Monday, 8 August 2011

"That sort of thing does not happen here"

an acquaintance told us last night. He sounded smug. Adelaide, he told us, has never had any race riots and "we don't really have a drug problem or a gun problem".
I wonder which Adelaide this man lives in. There are areas of Adelaide which have small outbreaks of race based violence too often for the news media to be bothered reporting it any more. There are places where the police will not go, especially after dark, except in groups.
There is a street in the CBD where there is constant trouble.
Our drug problem is immense. Two people died last week as a result of a new batch of heroin hitting the streets. They were not young either. They were both in their forties. Marijuana crops of varying sizes are commonly found. An entire house was used to grow it in a street along my regular bike route. They raided the place about three weeks ago - and caught nobody.
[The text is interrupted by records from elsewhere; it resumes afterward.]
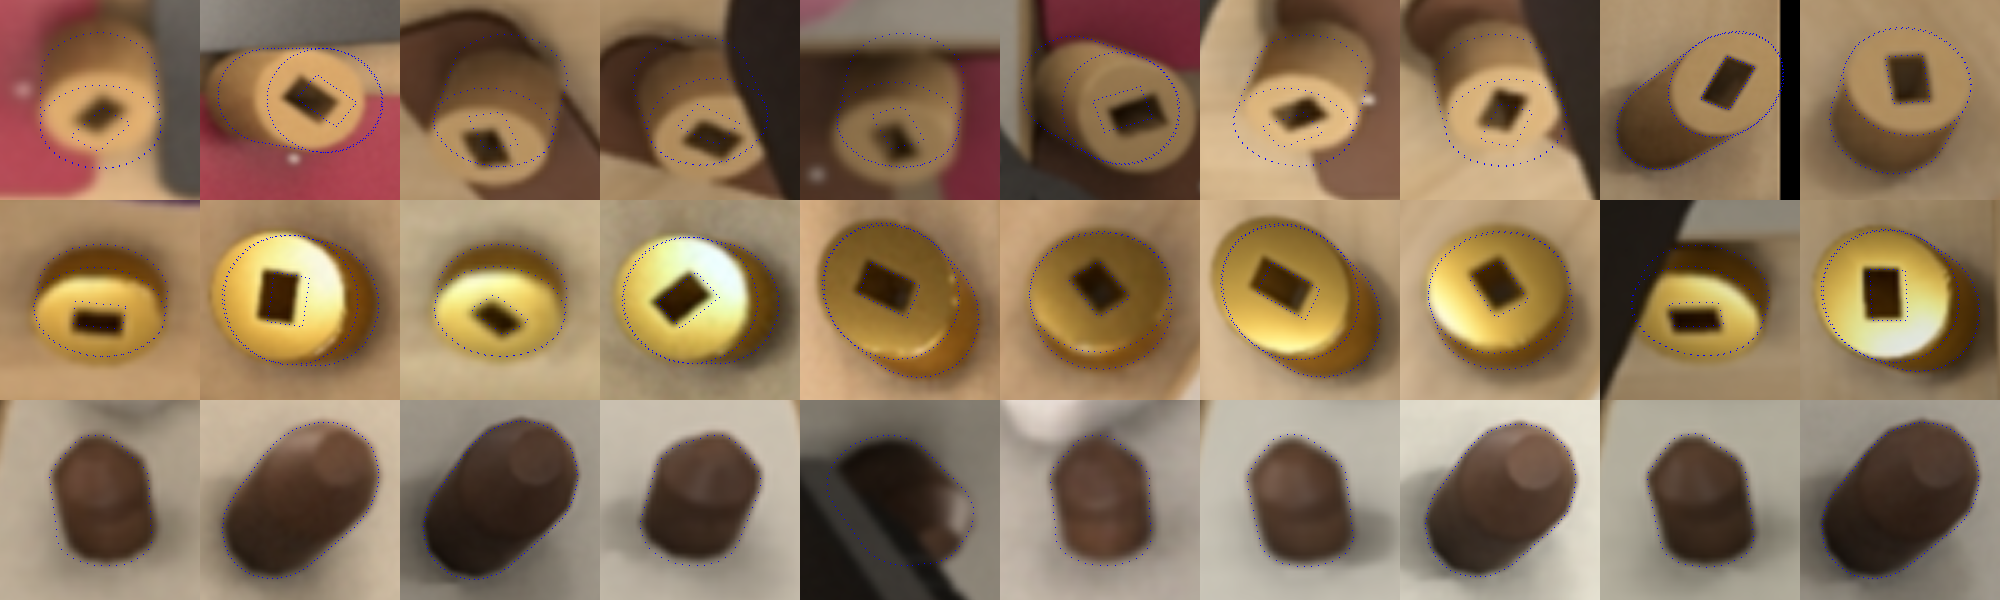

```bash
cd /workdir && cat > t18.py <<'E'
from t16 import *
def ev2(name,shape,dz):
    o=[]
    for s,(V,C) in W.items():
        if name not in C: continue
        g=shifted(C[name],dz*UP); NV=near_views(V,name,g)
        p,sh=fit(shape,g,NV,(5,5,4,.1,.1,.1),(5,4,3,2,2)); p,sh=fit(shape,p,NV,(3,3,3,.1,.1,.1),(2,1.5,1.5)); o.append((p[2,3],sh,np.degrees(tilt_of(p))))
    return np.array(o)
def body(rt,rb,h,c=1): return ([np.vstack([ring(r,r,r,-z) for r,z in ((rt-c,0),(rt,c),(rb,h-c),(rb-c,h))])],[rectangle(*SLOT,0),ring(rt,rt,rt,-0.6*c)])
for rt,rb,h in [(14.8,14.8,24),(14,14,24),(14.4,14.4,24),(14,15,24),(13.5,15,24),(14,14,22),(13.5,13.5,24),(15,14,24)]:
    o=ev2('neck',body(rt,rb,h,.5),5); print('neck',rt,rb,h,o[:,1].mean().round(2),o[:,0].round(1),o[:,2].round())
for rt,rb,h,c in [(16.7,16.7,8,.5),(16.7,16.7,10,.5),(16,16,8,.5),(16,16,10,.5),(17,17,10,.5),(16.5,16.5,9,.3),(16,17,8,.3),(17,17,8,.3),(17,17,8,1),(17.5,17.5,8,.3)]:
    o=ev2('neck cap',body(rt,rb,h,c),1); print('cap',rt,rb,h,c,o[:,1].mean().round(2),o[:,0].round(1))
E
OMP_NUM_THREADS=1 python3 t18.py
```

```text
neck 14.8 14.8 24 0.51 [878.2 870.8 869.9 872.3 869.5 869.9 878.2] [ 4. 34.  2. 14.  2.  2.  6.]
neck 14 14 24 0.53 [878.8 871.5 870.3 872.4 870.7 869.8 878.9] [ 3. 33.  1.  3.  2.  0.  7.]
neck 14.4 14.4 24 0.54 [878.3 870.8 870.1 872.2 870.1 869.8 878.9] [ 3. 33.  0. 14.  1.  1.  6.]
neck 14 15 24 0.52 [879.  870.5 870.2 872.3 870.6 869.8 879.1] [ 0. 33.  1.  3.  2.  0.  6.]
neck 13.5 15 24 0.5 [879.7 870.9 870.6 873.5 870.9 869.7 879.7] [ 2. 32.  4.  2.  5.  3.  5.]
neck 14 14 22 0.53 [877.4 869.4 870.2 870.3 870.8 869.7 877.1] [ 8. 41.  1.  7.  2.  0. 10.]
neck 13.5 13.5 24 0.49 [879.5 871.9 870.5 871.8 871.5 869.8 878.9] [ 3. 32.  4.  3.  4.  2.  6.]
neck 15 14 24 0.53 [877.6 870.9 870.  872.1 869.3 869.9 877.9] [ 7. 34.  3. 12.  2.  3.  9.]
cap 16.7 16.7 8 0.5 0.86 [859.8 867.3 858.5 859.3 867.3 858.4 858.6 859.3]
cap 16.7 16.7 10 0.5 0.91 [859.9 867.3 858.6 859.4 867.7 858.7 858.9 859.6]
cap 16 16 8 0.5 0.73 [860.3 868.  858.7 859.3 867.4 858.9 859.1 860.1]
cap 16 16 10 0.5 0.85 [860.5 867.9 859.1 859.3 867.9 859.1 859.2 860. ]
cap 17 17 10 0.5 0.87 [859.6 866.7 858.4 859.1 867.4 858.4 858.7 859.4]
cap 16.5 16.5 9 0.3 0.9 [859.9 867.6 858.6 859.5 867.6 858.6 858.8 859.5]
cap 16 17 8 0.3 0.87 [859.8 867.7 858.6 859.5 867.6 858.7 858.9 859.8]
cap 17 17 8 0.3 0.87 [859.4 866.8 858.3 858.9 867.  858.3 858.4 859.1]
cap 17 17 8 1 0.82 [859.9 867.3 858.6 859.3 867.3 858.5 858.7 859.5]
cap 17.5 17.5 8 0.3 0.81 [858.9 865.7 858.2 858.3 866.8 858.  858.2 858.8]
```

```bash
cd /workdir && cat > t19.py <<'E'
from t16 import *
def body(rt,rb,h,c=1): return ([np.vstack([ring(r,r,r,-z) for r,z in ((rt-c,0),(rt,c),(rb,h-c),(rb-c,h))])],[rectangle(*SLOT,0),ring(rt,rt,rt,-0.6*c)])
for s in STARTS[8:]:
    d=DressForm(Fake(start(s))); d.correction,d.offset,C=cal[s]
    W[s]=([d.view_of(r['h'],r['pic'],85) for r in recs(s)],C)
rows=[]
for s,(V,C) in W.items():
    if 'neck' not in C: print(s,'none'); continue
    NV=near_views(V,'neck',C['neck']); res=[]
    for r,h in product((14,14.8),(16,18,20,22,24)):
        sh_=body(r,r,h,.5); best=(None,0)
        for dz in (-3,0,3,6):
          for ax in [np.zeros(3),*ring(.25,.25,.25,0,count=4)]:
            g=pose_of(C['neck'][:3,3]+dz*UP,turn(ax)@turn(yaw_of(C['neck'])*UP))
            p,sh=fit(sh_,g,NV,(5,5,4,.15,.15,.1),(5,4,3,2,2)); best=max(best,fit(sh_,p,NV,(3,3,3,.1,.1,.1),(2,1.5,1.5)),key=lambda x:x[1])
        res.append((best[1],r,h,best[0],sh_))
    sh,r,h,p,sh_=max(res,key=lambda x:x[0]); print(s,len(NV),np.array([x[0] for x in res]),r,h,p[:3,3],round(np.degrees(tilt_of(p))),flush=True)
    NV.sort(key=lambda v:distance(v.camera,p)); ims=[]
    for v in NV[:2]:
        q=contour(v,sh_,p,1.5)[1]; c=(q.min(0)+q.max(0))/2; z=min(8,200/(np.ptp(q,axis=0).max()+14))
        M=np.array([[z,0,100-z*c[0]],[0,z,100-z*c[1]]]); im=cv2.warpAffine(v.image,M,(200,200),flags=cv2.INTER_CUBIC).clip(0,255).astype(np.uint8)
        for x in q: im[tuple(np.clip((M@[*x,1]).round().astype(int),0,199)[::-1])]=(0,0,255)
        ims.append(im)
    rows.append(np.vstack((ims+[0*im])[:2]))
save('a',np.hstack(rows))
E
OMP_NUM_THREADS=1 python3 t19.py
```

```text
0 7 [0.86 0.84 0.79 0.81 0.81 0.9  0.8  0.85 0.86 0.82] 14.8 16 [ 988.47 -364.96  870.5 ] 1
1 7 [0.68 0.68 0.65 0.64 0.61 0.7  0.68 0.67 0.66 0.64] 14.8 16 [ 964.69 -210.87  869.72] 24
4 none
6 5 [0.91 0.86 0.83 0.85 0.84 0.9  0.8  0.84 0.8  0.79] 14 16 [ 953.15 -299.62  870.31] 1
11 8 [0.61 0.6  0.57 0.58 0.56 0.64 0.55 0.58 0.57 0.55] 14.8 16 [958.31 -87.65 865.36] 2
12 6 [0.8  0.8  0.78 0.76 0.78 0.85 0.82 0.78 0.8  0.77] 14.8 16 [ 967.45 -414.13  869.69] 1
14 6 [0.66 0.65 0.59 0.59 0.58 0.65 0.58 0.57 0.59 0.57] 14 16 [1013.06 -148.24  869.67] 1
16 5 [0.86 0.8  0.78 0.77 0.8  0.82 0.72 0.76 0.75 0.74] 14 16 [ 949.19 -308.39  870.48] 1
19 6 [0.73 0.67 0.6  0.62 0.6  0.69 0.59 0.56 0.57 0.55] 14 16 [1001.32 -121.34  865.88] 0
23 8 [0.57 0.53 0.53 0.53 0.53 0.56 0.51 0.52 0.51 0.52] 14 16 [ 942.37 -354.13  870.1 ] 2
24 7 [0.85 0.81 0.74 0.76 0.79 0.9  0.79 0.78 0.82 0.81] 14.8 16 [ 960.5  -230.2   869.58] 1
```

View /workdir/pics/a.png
Someone must have tipped them off.
Over the weekend an older woman, with no known crime related links, was murdered by gunfire in her own home in a quiet surburban street.
It does not sound much until you realise that Adelaide is a very small place. There are just over a million people in the entire state of South Australia.
If you multiply the statistics and then compare them with the statistics in other places then we have problems on a similar scale. We may well have a much bigger problem with graffiti.
We once lived in a house which backed on to the local railway line. There was a pedestrian track along it to access the local railway station. On the other side of the tracks there is a very large complex of several blocks of flats. I could come home from a late lecture or a meeting and know that I was almost as safe as I was in daylight.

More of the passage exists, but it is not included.